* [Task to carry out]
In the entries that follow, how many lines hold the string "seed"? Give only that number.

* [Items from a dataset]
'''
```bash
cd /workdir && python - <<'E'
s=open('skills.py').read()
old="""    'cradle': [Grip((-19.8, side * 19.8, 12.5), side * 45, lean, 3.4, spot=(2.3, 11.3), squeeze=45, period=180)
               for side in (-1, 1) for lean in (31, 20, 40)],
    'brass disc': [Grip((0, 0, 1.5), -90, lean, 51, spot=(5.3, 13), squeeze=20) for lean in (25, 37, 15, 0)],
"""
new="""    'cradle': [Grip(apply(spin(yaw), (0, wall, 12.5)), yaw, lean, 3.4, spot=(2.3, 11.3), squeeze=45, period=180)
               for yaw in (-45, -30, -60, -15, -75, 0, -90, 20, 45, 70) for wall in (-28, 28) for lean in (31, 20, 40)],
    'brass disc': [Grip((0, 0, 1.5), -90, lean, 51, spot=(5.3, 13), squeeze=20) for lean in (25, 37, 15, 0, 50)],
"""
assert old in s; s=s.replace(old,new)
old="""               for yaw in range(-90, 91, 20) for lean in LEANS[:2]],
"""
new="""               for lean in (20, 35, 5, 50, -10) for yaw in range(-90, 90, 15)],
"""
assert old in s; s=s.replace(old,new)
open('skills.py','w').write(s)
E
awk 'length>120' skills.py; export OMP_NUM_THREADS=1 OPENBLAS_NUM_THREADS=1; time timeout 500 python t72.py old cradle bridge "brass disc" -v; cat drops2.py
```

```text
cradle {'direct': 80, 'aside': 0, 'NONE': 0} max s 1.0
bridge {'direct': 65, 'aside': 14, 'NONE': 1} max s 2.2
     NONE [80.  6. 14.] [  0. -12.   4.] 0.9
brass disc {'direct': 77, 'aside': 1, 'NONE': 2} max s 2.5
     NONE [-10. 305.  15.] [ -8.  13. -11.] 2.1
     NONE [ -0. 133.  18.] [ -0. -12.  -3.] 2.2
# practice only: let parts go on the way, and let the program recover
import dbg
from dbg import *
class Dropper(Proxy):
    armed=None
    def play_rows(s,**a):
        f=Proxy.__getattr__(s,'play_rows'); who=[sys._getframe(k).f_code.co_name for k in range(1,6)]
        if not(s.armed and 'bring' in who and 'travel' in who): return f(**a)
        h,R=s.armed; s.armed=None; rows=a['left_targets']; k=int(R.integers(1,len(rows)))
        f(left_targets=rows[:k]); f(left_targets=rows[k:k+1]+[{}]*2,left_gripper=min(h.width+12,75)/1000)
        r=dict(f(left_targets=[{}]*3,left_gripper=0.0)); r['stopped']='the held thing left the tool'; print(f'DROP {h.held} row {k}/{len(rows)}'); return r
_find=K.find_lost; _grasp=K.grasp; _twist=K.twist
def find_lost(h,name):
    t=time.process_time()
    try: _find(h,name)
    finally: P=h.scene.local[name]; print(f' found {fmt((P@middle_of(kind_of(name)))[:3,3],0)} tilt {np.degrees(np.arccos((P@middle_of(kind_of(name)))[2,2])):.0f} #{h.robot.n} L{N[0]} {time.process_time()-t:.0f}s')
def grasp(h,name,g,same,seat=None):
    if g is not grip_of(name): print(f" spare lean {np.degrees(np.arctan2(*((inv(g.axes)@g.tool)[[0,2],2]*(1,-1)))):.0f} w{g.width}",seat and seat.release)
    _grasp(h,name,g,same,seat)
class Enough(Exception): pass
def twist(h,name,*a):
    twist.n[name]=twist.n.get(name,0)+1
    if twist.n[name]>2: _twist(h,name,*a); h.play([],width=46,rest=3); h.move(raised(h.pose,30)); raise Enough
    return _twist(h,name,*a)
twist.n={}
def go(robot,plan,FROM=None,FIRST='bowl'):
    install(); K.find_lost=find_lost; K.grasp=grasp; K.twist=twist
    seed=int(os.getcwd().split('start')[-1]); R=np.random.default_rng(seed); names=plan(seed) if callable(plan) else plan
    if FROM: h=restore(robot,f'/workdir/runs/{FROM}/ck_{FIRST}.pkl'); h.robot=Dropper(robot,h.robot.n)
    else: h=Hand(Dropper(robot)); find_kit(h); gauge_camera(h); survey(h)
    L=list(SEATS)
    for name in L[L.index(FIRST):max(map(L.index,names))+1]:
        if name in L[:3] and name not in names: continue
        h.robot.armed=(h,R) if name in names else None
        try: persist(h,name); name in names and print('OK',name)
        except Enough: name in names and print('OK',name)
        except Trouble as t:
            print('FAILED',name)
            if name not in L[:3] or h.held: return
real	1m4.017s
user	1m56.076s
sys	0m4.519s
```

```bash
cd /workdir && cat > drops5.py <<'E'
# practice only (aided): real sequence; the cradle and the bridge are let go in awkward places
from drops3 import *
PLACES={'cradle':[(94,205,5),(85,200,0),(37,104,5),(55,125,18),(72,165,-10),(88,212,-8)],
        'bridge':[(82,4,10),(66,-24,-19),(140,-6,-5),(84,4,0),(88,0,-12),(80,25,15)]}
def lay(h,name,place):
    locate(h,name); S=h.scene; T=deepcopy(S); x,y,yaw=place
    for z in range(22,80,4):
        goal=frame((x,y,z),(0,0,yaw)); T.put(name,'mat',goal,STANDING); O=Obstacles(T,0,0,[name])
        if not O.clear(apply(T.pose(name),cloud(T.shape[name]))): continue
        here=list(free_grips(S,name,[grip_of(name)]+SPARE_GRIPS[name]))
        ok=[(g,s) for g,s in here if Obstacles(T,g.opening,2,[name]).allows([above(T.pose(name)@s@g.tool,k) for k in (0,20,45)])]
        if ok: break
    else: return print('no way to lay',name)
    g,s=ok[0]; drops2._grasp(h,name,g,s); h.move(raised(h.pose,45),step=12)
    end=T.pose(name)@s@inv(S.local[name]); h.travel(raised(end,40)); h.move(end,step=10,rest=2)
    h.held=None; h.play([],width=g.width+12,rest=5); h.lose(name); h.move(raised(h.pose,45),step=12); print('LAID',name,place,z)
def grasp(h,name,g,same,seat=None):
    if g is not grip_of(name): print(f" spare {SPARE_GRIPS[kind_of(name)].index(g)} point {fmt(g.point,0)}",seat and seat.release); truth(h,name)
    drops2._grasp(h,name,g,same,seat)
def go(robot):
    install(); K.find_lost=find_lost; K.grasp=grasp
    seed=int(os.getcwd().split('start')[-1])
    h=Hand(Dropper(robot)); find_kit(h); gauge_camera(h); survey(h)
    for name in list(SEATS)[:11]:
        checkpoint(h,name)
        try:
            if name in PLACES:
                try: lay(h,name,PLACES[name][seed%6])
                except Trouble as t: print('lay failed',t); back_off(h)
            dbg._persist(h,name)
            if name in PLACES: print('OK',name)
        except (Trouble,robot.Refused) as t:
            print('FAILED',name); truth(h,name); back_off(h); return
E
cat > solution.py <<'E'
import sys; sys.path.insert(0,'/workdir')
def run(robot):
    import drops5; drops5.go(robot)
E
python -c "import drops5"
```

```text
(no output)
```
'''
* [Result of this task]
3